MEDIA RELEASES
AIJAC “gravely disappointed” by Australian Government’s decision to resume UNRWA funding
Mar 15, 2024 | AIJAC
The Australia/Israel & Jewish Affairs Council (AIJAC) expressed grave disappointment about the Australian government’s decision to resume funding to the UN’s Palestinian Refugee Agency UNRWA, given the mounting evidence that its Gazan operations are complicit in Hamas’ massacre upon southern Israel on October 7.
“Australia should never have gone back to our long-standing tradition of handing over tens of millions of our taxpayer dollars to UNRWA annually with no strings attached,” AIJAC’s Executive Director Colin Rubenstein said. “Funding for needy Palestinians must of course be supplied urgently, but this can and should have been done through alternative agencies to UNRWA. The reckless decision to resume UNRWA funding now risks both inadvertently assisting Hamas, a banned terrorist group, and undermining Australia’s own foreign policy goals for the Middle East.
“It is bizarre that the Government press release welcomed ‘the UN Office of Internal Oversight Services’ investigation of the allegations, and ‘the independent review into UNRWA and the principle of neutrality, led by former French Foreign Minister, Catherine Colonna,’ as ‘decisive actions’ by UNRWA and the UN Secretary-General to ‘strengthen the integrity’ of UNRWA operations – yet announced a resumption of funding before either of those investigations had even been completed or considered. Similarly, the Government seems strangely unconcerned that a senior Hamas commander was killed yesterday at an UNRWA distribution point, where he had been allegedly involved in taking control of the aid and distributing it on behalf of Hamas.”

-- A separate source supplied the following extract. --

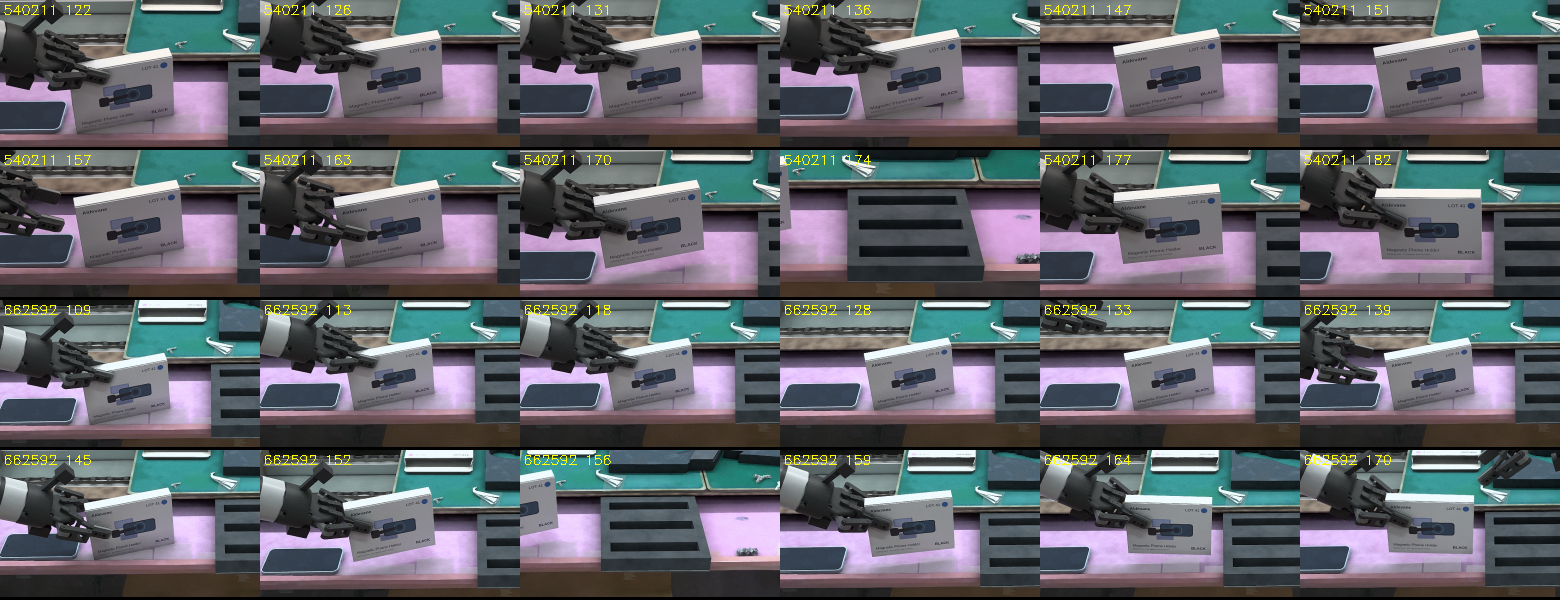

Dr Rubenstein continued, “Even before the latest shocking revelations that continue to expose more Hamas members and activists within the organisation, there has long been ample evidence UNRWA is an organisation that employs terrorists, cooperates with Hamas, incites violence and educates towards hatred rather than tolerance. Worse still, it deliberately perpetuates and exacerbates the Palestinian refugee problem over multiple generations, rather than helping resettle Palestinian families in permanent homes, and thus undermines the prospect of a Palestinian state living in peace alongside Israel in the future.
“UNRWA thus does not promote the Australian Government’s vision of two states living in peace, but has instead long been a significant barrier to achieving this goal and needs to be phased out as soon as possible,” Rubenstein added.
“While it is essential that aid continues to reach the Palestinian civilians in Gaza, Israel has started working in cooperation with alternative groups on the ground in Gaza, such as the UN World Food Programme, to deliver humanitarian aid to Palestinians, instead of through UNRWA. Meanwhile, the US is also allocating aid through these alternative channels – including via a new planned sea route into Gaza. Australian aid can do the most for needy Gaza residents if it is also directed through these alternate channels, rather than through the deeply problematic UNRWA, which prolongs the current destructive war by empowering Hamas, and makes future wars more likely by creating more obstacles to an eventual negotiated two-state peace,” Rubenstein concluded.